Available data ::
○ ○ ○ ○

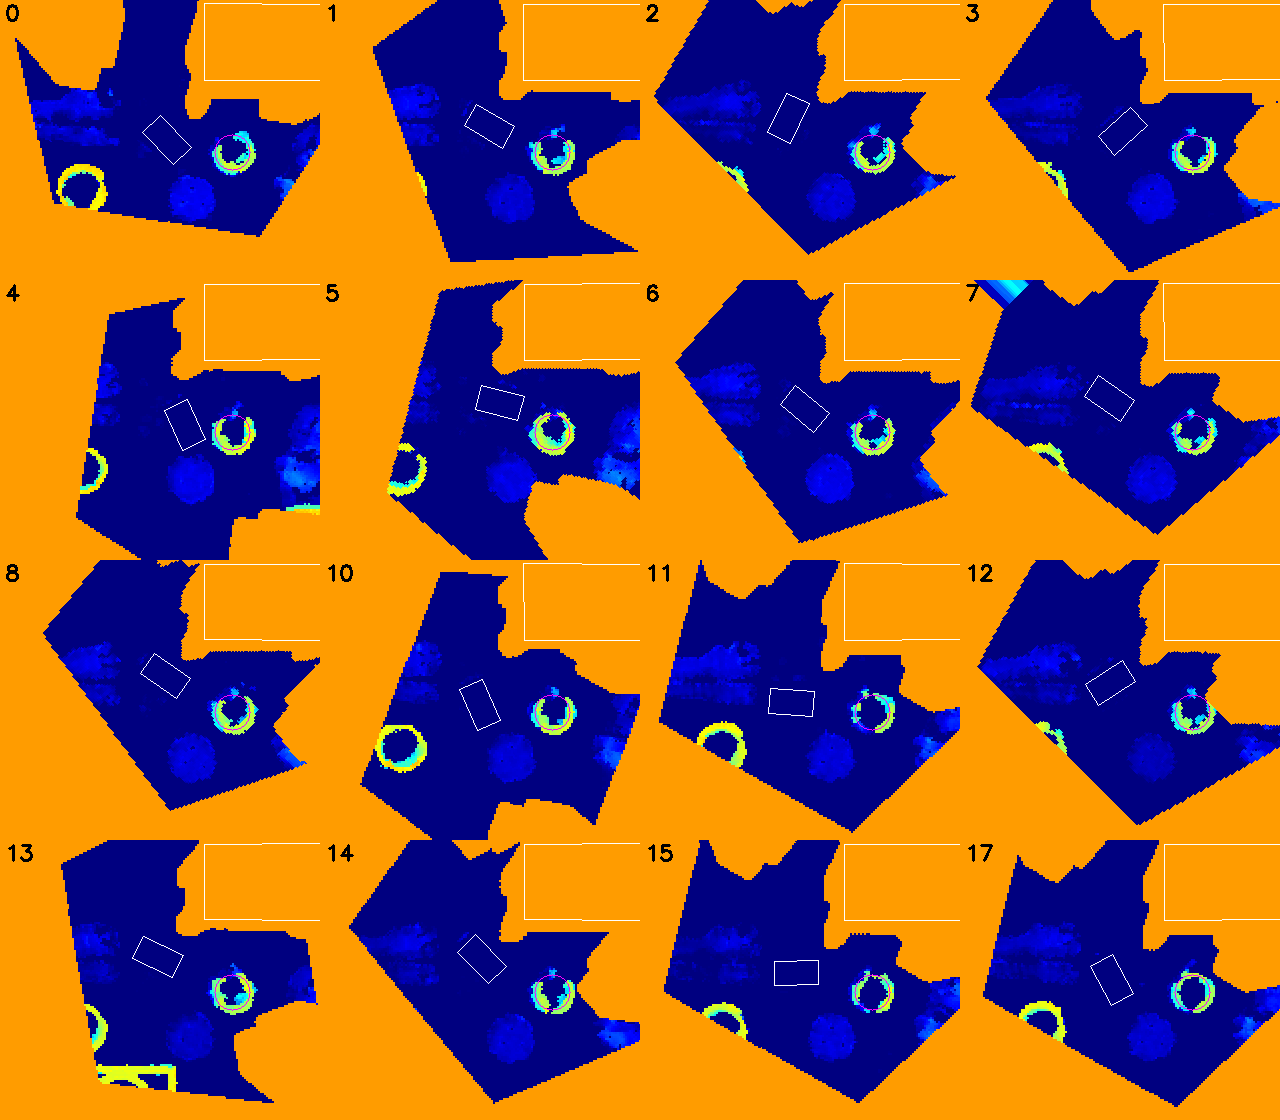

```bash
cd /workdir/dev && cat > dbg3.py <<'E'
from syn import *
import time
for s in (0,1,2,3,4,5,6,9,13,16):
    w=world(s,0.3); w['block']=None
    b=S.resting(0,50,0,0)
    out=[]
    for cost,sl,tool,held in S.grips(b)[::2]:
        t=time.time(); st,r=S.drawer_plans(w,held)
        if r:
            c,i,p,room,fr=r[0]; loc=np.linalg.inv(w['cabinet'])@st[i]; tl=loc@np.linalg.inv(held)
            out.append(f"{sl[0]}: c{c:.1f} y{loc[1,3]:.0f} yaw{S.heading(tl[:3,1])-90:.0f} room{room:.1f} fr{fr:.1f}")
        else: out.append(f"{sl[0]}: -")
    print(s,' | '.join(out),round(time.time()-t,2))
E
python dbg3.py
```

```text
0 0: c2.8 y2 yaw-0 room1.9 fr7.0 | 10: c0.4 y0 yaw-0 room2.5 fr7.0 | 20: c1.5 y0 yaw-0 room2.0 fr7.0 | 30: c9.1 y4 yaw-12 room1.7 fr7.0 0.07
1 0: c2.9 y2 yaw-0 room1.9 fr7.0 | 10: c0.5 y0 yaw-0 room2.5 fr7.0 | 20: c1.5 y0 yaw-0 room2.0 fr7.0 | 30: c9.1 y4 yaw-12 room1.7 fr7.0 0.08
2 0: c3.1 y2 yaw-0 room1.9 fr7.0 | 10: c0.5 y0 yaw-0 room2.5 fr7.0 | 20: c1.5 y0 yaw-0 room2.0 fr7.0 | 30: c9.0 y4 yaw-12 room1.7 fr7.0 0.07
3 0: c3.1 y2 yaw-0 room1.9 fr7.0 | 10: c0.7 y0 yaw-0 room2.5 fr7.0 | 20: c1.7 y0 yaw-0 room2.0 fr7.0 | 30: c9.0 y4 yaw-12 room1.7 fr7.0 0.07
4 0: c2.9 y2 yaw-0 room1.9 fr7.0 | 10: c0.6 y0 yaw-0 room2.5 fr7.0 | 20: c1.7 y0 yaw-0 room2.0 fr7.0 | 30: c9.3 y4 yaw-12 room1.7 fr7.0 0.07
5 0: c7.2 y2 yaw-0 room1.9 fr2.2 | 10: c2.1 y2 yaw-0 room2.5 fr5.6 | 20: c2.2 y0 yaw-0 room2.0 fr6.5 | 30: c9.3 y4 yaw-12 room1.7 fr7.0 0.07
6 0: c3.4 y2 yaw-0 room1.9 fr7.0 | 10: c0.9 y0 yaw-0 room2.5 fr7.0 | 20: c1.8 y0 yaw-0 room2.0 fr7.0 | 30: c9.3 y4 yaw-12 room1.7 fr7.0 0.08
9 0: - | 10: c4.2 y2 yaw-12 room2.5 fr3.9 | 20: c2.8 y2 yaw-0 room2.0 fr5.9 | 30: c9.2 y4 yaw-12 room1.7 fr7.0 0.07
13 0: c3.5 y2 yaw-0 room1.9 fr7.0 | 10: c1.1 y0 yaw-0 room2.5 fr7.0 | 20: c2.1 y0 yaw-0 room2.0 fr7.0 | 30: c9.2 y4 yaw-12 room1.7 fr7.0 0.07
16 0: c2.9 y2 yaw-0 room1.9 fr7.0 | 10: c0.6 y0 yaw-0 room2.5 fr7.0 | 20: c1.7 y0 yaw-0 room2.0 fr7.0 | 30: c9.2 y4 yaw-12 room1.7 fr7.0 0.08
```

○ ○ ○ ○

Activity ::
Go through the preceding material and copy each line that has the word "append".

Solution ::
            out.append(f"{sl[0]}: c{c:.1f} y{loc[1,3]:.0f} yaw{S.heading(tl[:3,1])-90:.0f} room{room:.1f} fr{fr:.1f}")
        else: out.append(f"{sl[0]}: -")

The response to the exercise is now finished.